Partitions of a number are used to solve the change-making problem and to list the ways of give back money for a list of given coins/notes.

Distinct partitions of an integer are partitions where the integers in the sum are all distinct from each other.

Non-distinct partitions include repeated numbers.

Ferrers diagrams are graphical representations of the partitions of a number using dots or boxes in rows.

Each row represents a number in the partition sum. Ferrers diagrams are a visual way to study the partitions of a number and understand their structure.

The Ramanujan congruences, discovered by the mathematician Srinivasa Ramanujan, are particularly remarkable congruences that concern the partition function p(n).

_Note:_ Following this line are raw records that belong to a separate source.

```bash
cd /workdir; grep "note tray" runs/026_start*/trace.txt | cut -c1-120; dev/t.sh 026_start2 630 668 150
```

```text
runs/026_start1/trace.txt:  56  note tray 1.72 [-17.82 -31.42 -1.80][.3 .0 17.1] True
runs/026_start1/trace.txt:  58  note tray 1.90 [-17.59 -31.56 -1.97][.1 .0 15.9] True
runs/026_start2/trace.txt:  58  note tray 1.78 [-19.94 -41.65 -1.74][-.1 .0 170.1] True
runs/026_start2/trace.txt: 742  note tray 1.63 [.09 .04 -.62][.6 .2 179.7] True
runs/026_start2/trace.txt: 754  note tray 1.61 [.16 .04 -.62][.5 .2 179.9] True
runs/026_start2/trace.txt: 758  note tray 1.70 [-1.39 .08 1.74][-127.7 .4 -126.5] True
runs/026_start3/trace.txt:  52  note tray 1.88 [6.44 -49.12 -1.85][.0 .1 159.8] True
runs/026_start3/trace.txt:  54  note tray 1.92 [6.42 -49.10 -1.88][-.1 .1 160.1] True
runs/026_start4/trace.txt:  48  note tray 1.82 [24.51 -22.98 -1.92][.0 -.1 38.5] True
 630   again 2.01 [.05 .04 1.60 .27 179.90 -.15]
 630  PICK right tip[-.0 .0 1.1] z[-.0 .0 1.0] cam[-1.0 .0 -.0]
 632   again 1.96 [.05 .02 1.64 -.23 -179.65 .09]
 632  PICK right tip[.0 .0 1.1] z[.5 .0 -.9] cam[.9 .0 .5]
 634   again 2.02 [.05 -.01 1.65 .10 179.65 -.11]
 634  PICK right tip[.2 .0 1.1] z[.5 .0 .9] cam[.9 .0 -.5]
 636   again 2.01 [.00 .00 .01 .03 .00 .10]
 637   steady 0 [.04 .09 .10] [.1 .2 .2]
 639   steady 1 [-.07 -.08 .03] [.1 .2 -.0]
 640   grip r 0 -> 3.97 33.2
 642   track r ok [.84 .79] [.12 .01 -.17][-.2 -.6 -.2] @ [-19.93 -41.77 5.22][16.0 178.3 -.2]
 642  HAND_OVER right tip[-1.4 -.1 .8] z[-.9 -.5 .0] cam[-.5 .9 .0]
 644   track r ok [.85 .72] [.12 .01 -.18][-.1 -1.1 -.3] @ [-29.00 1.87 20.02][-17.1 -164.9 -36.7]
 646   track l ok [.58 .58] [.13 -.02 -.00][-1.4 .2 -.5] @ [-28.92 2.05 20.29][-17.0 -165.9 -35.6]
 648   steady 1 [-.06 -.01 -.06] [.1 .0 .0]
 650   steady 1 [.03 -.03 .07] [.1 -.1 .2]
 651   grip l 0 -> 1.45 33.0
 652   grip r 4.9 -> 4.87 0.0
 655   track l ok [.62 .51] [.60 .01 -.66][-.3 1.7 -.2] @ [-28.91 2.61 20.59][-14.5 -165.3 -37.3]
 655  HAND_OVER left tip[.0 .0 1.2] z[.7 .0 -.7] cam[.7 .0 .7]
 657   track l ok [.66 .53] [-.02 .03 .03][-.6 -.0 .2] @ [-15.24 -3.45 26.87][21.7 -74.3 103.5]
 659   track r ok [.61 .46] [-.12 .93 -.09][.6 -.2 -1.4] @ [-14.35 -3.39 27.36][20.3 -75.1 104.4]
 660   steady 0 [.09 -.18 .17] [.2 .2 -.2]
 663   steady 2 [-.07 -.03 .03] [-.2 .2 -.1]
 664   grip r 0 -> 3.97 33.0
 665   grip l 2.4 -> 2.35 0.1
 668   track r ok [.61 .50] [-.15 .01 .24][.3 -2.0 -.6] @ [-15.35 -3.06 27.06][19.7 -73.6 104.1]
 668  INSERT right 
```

$$ \begin{align} p(5k+4) & \equiv 0 \pmod{5} \\ p(7k+5) & \equiv 0 \pmod{7} \\ p(11k+6) & \equiv 0 \pmod{11} \end{align} $$

— Partitions into even parts: All the terms of the partition are even.

— Partitions into odd parts: All the terms of the partition are odd.

This is a partition where all terms are identical.

These partitions are predictable by knowing the list of divisors of the number.